By temperament and inclination a radical populist with anarchist impulses, Father O’Flanagan, in Carroll’s account, lived by the precept enunciated by the Fenian leader John O’Leary (which Yeats so admired): “to pull the bow and tell the truth.” Indeed, the moral force of his thought was as much a matter of its manifest personal disinterestedness as of its occasionally less than assured content.
An advanced nationalist he was nevertheless capable of confronting, even if not in an entirely coherent way, the issue of Northern Unionism, Orthodox republicanism did not wish to hear of a Two Nations Theory. Father O’Flanagan was willing to risk misunderstanding and obliquity when he pondered in print “the island of Ireland and the national unit of Ireland simply do not coincide” and in a sentence that is still tellingly apposite, he questioned: “After three hundred years, England has begun to despair of compelling us to love her by force. Are we so anxious to start where England left off or are we going to compel Antrim and Down to love us by force?”

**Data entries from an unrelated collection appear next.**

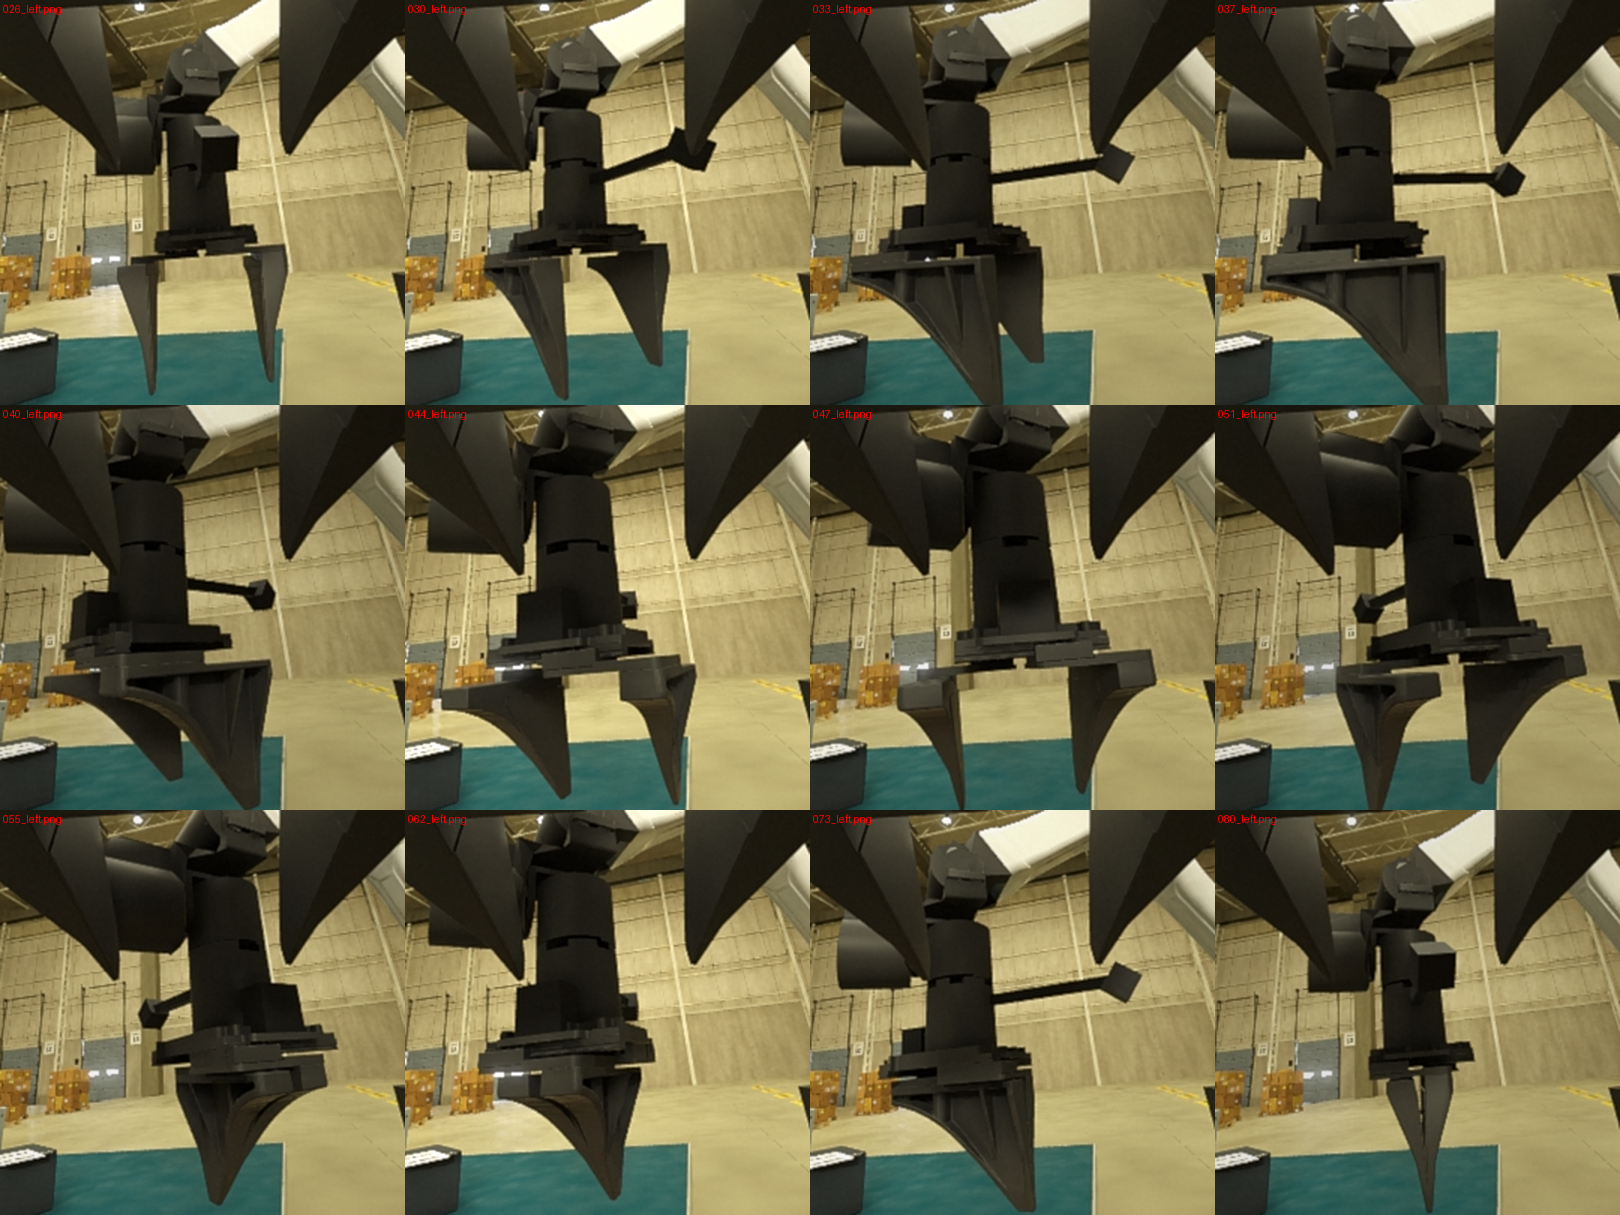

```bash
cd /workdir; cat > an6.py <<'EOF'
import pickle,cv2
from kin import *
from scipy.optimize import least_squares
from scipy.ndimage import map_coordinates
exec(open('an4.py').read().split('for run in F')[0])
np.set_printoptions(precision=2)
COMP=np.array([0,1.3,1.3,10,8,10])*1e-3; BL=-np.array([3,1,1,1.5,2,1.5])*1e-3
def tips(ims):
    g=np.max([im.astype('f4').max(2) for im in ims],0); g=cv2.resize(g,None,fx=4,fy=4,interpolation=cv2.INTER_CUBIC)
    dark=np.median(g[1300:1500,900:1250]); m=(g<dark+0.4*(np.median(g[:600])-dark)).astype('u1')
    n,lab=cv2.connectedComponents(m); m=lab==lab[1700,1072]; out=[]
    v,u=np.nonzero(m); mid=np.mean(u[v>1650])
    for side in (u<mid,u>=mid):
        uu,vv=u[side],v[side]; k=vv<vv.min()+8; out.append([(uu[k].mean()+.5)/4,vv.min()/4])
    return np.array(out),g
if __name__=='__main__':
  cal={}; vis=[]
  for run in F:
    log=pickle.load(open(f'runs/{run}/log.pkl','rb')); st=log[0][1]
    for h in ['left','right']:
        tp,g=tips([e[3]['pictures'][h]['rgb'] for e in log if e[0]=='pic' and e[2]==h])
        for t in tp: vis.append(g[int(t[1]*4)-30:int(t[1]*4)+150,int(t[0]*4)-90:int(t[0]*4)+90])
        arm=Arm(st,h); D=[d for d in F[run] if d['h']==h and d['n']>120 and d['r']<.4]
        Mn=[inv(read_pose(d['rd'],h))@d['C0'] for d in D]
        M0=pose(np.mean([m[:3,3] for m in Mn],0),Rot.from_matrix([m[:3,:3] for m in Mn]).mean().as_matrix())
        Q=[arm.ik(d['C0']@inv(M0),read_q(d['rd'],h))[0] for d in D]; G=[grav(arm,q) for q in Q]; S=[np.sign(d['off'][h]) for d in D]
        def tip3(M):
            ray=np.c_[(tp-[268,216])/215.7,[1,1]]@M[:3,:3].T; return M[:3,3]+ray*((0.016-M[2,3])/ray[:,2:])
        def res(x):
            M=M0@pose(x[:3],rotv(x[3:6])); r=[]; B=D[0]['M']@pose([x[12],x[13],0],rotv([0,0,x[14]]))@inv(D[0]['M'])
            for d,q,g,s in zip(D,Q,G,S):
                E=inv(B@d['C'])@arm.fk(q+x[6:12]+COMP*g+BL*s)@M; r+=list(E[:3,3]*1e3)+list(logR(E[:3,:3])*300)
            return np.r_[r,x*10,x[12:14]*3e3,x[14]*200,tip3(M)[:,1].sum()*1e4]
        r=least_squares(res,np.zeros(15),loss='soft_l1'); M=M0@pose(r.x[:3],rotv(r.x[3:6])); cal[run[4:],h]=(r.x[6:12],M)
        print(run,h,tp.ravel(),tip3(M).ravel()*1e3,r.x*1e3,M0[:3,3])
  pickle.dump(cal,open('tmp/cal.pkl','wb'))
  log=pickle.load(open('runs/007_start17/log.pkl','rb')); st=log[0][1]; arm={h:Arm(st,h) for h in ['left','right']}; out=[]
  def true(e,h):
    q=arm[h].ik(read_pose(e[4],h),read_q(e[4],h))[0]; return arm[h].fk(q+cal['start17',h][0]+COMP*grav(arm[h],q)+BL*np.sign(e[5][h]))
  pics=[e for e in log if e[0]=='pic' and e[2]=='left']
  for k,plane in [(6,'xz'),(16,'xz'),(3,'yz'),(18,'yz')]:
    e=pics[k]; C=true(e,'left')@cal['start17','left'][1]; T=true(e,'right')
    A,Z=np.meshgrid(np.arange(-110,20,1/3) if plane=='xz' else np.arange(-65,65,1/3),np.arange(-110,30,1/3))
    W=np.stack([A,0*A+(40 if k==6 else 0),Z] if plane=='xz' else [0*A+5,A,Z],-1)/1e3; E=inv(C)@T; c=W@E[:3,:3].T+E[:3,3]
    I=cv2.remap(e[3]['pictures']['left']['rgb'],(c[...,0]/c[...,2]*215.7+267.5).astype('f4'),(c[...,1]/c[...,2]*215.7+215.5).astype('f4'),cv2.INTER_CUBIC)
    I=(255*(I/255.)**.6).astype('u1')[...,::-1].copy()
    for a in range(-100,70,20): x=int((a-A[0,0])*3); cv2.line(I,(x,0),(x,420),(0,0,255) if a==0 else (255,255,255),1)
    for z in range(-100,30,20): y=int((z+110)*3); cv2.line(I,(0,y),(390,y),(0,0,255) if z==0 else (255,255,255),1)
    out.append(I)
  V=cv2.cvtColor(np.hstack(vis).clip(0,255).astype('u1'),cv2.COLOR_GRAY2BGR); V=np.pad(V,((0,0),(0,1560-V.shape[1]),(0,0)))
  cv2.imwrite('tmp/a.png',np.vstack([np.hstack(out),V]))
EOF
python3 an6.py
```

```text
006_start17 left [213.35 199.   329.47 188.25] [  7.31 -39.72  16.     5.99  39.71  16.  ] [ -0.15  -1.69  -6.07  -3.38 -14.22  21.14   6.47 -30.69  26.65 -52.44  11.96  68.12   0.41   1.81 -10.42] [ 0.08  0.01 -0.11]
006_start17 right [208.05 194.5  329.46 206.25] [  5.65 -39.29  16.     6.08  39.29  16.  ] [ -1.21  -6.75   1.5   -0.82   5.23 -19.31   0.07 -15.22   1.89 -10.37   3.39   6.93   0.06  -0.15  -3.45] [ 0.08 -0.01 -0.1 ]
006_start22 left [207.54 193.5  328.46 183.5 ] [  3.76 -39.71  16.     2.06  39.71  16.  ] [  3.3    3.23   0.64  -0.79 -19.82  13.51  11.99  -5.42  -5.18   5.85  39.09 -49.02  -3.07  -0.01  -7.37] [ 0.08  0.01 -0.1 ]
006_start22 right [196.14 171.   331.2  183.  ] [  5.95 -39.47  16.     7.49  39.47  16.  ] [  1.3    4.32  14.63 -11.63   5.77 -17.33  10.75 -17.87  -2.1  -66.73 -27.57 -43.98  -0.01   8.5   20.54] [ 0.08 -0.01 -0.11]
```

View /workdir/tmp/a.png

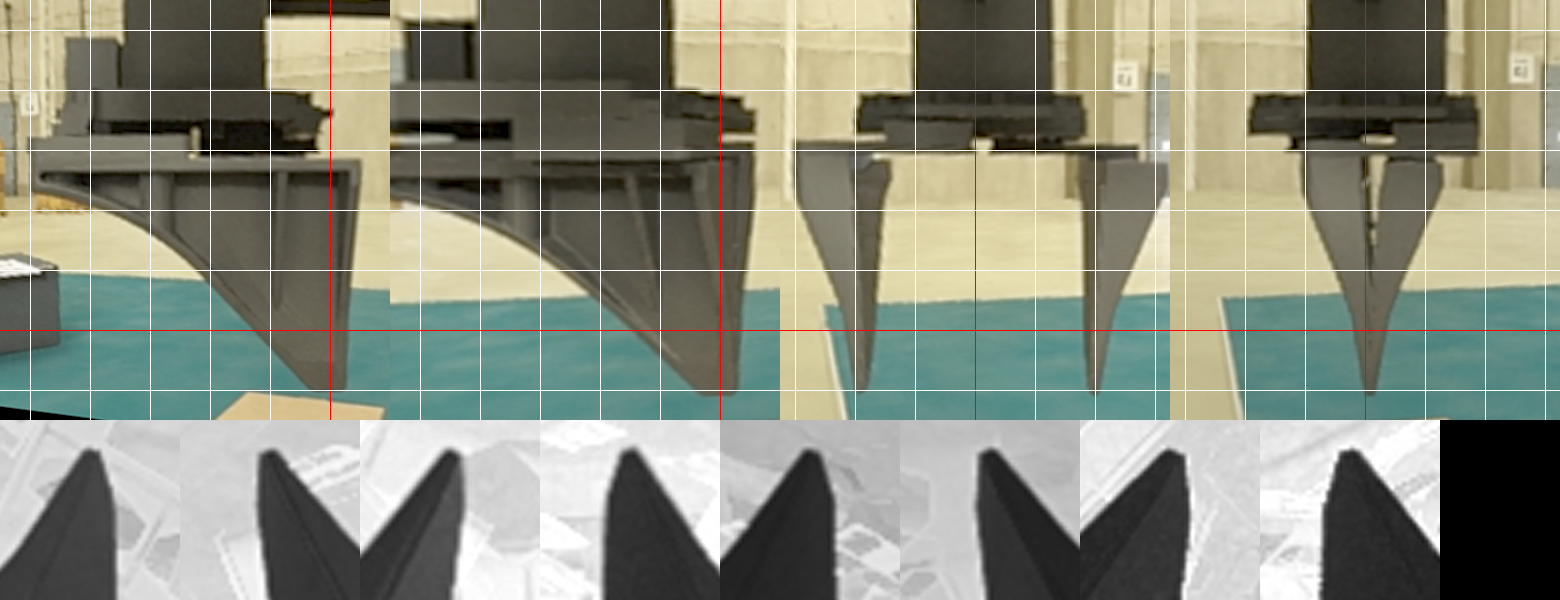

It was this very independence of mind which perhaps accounted for one of the most curious incidents in Father O’Flanagan’s career, about which Carroll writes with sympathy but some perplexity - that is, his individual attempt during the War of Independence to open negotiations with the British. In these he reached a point, as Carroll admits, when “he represented nobody but himself.”
Carroll exonerates him from charges inevitably laid against him for these strange proceedings by fellow republicans on the grounds of “sincerity.” Naivete might be the more accurate term. For a man who reckoned himself a truth-teller and plain-dealer was not one who could easily cope with the subtleties of a Lloyd George. And it may have been the naivete of a believer in truth that led him to think that in the truth he possessed an invincible weapon, when to deal with a Lloyd George and his government required the cunning of a fox, the devious wiles of a de Valera.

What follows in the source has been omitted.